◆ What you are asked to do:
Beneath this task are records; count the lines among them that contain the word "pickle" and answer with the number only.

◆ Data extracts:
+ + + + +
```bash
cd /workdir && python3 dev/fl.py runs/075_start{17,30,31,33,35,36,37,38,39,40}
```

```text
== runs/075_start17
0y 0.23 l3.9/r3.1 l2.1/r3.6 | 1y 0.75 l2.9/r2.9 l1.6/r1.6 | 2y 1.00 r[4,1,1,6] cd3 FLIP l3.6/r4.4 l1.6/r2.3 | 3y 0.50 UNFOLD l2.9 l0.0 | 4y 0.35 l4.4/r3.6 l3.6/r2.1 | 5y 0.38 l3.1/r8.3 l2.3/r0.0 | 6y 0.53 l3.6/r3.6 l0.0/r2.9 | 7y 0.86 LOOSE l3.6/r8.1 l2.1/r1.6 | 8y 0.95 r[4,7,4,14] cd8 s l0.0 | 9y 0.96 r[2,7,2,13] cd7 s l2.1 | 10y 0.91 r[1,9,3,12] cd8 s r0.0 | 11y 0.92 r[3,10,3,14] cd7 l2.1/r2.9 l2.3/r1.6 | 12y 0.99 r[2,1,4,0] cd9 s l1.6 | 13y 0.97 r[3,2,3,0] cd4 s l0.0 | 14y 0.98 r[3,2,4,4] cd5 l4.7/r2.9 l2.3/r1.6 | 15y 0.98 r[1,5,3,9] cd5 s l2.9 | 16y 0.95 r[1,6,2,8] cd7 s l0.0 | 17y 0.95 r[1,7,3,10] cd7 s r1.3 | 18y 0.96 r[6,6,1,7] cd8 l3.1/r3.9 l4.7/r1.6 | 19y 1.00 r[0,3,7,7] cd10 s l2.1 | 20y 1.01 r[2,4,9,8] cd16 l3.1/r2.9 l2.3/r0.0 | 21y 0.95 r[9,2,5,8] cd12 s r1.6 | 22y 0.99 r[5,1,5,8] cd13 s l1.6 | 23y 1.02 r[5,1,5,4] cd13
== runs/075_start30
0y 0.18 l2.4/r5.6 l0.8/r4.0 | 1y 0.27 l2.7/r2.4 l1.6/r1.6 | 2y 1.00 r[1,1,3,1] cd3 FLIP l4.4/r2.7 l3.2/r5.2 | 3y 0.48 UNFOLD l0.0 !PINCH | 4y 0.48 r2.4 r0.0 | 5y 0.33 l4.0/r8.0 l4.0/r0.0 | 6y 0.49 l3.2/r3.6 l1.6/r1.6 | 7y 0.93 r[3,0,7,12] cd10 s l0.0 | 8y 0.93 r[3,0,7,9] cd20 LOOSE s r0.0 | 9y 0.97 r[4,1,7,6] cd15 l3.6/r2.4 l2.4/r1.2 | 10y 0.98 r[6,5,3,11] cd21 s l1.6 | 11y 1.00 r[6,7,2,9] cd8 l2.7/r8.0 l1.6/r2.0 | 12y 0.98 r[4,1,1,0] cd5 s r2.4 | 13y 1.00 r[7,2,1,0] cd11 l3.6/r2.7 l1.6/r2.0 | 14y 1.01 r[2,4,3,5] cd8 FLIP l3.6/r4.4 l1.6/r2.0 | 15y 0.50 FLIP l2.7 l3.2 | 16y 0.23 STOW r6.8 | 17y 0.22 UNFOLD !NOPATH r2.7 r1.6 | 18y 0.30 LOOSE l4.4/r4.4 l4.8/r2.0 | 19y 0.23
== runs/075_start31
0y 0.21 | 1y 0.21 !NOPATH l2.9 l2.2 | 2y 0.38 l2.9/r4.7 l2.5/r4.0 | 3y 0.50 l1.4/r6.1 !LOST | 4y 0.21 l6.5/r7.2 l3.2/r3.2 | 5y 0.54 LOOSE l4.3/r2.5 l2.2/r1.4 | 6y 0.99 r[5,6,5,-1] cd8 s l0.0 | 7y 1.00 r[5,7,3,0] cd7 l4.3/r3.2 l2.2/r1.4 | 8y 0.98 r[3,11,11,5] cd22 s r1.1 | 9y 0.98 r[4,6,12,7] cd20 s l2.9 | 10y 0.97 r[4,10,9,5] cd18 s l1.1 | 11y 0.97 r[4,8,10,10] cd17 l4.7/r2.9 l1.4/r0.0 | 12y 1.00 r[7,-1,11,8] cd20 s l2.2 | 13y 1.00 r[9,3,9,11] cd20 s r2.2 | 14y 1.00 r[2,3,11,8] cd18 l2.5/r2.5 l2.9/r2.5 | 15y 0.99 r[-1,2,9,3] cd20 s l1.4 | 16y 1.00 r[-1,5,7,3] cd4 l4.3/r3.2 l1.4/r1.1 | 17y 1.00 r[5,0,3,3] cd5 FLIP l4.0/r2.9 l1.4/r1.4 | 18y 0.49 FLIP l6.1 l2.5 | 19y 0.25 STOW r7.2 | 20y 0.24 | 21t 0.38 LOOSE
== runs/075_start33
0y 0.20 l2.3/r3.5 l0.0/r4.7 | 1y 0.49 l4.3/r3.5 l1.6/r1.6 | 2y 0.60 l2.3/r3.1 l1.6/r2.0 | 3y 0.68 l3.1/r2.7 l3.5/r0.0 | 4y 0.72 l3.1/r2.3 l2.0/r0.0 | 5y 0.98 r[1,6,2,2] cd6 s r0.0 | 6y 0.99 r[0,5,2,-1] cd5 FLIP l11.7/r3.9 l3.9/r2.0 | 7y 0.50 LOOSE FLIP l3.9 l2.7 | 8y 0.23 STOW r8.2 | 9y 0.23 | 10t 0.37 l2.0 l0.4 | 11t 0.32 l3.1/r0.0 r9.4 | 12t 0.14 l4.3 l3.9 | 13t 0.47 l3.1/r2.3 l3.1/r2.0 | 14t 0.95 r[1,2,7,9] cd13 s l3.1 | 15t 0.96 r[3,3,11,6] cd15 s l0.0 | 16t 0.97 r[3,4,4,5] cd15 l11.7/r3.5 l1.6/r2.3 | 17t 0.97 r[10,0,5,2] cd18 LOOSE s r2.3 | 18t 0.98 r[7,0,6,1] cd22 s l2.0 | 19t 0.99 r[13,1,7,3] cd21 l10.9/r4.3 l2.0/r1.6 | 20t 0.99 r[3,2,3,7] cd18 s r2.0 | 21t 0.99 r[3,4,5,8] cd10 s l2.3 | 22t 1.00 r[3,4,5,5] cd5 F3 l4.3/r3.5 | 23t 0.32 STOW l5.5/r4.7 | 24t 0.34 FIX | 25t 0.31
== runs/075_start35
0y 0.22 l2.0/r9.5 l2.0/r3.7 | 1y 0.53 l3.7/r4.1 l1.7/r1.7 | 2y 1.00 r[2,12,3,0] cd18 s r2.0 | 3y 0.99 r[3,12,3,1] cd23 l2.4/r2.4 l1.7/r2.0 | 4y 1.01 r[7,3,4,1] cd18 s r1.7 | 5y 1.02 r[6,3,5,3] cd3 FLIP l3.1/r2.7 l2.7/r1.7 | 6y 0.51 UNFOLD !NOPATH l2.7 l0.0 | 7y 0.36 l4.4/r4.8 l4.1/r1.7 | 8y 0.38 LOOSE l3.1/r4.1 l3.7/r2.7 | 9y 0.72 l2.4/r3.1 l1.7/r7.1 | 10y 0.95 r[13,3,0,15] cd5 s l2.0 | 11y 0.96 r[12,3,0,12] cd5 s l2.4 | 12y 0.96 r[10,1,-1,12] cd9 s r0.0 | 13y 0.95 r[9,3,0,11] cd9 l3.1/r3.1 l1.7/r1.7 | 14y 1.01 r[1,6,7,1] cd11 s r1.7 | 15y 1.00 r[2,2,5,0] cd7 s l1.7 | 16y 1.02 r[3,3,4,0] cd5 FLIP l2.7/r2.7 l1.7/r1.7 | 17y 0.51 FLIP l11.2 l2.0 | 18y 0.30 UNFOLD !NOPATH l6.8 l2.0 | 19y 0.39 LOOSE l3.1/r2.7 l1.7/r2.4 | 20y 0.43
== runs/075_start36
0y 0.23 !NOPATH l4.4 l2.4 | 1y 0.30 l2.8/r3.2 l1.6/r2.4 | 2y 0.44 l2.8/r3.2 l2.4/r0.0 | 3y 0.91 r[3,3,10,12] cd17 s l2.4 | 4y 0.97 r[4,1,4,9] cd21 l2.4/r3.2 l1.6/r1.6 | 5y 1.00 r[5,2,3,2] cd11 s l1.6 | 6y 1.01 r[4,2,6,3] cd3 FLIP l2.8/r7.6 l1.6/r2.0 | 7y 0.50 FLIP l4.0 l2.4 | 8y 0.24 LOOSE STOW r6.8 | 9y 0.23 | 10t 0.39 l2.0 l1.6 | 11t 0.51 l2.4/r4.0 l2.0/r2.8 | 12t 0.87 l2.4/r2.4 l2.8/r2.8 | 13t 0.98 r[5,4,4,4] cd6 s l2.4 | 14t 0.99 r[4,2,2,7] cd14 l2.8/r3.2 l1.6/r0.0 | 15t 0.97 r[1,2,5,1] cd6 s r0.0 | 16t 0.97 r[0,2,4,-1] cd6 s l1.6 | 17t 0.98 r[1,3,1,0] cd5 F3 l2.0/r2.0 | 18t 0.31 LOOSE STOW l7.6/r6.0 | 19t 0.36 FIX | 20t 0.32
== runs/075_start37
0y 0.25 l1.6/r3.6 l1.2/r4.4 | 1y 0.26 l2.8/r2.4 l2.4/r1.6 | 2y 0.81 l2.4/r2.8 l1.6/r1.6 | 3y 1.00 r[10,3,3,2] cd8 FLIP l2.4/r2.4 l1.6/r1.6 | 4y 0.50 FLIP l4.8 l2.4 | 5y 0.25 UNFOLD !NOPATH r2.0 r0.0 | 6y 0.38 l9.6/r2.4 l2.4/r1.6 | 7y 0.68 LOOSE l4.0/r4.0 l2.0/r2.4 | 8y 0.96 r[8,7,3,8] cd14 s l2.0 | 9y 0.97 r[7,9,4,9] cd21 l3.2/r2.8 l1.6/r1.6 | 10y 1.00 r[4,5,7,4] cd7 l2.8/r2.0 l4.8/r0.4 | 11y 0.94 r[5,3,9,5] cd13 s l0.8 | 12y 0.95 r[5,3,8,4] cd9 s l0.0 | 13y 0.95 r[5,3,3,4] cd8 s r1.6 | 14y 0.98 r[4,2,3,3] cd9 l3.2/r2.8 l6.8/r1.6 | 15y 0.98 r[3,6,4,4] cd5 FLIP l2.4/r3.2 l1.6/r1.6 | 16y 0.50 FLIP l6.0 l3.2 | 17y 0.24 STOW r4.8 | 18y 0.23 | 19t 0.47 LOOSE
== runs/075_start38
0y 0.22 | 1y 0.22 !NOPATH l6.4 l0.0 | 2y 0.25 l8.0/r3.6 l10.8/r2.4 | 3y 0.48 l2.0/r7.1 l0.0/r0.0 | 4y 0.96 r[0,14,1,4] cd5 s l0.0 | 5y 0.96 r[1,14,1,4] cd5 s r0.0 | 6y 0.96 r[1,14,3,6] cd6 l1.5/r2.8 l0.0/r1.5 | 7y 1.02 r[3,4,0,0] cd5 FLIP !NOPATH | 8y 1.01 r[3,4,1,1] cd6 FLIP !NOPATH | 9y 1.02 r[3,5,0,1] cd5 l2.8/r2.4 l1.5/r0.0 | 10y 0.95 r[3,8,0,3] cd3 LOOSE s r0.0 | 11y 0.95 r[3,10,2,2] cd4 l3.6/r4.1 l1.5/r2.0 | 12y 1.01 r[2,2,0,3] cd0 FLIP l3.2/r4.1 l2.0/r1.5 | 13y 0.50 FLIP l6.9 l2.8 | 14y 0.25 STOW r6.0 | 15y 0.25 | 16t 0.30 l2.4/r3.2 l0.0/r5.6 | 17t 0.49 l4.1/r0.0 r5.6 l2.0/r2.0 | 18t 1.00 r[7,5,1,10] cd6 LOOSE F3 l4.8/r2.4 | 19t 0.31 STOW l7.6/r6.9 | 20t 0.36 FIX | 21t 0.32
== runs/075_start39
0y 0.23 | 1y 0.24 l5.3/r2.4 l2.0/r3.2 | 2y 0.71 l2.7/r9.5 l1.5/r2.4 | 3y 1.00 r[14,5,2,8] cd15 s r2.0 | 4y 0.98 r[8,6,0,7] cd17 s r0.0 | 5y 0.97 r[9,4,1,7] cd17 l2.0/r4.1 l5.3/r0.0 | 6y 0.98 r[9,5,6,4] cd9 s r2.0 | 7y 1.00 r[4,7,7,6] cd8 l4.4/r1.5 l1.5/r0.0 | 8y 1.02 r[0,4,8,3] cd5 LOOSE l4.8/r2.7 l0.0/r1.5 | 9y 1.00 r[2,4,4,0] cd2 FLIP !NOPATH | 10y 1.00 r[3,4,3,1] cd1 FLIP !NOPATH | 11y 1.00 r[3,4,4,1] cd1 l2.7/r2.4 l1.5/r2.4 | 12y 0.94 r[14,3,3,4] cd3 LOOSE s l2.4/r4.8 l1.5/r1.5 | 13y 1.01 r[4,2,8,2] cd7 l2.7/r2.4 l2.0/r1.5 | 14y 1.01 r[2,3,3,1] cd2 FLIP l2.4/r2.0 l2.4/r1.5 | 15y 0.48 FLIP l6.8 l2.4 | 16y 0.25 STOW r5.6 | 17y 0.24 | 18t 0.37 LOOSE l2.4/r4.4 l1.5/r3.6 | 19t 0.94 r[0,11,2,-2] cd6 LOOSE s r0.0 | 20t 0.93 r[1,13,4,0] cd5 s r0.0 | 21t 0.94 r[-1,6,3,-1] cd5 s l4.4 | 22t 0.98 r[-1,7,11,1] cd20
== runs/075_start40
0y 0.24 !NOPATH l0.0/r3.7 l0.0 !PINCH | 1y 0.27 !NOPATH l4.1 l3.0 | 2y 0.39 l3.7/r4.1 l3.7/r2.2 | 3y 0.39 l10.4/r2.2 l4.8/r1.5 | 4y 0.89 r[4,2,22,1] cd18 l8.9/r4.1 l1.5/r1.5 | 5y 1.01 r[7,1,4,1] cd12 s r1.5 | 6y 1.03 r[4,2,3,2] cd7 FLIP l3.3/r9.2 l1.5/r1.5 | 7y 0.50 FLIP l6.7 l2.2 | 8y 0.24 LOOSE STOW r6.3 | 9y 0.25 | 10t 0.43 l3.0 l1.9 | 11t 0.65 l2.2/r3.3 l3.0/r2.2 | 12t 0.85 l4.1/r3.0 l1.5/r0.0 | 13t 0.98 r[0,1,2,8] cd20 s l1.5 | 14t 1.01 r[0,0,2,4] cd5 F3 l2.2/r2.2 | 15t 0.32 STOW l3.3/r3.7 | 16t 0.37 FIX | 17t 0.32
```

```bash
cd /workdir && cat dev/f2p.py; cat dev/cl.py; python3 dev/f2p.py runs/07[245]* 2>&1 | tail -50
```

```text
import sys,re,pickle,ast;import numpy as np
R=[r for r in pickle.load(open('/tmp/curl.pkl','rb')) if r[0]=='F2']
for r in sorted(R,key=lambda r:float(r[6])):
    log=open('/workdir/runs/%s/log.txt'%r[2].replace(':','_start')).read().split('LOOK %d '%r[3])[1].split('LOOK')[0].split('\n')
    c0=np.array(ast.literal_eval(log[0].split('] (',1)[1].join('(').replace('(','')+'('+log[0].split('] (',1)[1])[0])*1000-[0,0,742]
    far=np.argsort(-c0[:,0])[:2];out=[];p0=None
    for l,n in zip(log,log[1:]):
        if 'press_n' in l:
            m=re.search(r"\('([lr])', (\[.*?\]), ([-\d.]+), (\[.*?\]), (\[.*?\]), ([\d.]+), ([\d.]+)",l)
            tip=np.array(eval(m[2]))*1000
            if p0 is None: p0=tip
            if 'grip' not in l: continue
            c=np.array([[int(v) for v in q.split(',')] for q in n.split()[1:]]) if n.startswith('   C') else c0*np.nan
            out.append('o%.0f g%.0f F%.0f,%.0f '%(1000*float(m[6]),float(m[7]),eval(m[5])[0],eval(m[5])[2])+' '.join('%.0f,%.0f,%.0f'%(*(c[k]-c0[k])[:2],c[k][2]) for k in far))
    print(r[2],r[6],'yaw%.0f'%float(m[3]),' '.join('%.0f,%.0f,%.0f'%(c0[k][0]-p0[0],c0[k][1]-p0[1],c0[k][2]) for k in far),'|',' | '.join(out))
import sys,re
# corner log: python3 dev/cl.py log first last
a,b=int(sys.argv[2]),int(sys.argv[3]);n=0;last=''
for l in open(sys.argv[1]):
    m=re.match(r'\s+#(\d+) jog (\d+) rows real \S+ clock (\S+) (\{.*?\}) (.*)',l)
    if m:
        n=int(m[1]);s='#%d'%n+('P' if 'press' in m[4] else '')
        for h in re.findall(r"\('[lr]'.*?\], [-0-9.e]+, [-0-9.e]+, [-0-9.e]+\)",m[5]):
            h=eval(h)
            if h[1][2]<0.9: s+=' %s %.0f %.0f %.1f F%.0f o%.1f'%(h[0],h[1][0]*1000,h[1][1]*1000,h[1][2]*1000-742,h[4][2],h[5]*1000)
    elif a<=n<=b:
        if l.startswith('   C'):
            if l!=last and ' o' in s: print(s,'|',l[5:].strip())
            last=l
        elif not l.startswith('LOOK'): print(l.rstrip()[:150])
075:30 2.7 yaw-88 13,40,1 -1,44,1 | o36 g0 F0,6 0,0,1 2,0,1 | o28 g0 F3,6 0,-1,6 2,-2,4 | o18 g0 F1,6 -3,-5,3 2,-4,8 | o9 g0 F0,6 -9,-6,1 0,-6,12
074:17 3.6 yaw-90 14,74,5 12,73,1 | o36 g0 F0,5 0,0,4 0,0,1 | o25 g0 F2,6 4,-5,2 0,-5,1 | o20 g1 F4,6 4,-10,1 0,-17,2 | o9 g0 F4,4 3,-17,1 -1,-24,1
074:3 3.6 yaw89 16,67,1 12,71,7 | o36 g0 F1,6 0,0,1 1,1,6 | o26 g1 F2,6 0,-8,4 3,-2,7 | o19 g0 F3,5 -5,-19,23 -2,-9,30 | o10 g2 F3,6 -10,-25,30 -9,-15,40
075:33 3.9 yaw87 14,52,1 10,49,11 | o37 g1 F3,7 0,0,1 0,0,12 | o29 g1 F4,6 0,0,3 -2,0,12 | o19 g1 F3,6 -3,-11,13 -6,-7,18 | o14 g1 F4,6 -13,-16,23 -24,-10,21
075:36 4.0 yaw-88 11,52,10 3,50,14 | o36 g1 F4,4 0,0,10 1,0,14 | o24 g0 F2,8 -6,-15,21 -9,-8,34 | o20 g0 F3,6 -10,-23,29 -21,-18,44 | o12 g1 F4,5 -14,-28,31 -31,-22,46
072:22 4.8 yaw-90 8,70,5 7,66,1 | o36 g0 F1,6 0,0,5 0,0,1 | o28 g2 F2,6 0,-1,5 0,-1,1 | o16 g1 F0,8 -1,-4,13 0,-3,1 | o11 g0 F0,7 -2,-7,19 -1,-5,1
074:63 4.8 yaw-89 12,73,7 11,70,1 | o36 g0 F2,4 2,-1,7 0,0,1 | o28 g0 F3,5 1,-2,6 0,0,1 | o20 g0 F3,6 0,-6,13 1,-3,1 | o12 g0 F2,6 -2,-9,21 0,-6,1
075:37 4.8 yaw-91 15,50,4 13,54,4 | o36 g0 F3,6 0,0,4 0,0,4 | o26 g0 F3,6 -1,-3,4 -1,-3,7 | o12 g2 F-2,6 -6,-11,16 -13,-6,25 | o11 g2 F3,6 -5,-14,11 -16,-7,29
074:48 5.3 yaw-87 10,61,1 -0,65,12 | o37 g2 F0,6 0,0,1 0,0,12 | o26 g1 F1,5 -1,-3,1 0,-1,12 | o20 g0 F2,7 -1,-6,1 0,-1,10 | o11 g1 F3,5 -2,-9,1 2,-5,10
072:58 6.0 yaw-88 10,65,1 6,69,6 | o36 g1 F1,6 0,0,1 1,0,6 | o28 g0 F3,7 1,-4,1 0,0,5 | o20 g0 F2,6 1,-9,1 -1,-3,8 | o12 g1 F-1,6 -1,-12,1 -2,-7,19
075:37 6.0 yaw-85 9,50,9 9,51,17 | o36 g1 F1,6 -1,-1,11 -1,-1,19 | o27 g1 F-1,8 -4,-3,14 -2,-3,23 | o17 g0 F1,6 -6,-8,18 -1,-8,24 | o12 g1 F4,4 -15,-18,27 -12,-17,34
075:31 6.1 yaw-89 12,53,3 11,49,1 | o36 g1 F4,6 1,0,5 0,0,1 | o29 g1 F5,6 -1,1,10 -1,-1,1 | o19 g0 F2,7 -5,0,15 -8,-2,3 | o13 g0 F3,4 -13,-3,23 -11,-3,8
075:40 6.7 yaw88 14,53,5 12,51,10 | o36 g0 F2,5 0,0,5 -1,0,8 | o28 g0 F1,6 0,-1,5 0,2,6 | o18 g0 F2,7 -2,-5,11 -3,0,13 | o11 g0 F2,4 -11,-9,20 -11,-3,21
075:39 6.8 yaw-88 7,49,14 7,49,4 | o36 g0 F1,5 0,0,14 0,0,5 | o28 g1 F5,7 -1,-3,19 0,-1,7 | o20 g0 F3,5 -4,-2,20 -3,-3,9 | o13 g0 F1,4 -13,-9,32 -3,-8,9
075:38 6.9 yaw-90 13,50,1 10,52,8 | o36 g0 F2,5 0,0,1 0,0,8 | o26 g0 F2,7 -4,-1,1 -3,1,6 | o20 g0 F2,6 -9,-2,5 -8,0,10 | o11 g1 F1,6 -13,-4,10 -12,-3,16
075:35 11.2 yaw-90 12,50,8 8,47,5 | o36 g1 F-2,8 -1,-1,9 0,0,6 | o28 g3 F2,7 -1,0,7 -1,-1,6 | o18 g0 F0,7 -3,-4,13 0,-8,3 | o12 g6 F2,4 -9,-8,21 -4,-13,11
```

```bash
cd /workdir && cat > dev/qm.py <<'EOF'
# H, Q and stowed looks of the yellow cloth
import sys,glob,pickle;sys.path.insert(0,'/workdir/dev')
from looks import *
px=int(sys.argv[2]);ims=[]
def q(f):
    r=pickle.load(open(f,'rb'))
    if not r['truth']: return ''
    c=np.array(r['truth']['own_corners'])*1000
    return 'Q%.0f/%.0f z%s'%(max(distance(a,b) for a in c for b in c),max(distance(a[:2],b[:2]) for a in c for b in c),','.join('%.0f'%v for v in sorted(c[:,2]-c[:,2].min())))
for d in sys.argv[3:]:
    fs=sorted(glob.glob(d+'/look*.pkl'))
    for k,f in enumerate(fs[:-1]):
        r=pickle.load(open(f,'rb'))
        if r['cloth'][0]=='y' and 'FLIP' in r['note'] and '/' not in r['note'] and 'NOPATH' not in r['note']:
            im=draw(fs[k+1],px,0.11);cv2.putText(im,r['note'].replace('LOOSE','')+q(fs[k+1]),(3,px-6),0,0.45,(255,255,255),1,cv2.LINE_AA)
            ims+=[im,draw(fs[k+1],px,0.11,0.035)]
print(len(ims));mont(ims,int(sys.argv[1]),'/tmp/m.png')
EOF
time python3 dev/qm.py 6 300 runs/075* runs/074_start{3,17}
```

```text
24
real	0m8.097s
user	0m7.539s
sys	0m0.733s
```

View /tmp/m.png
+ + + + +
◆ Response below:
5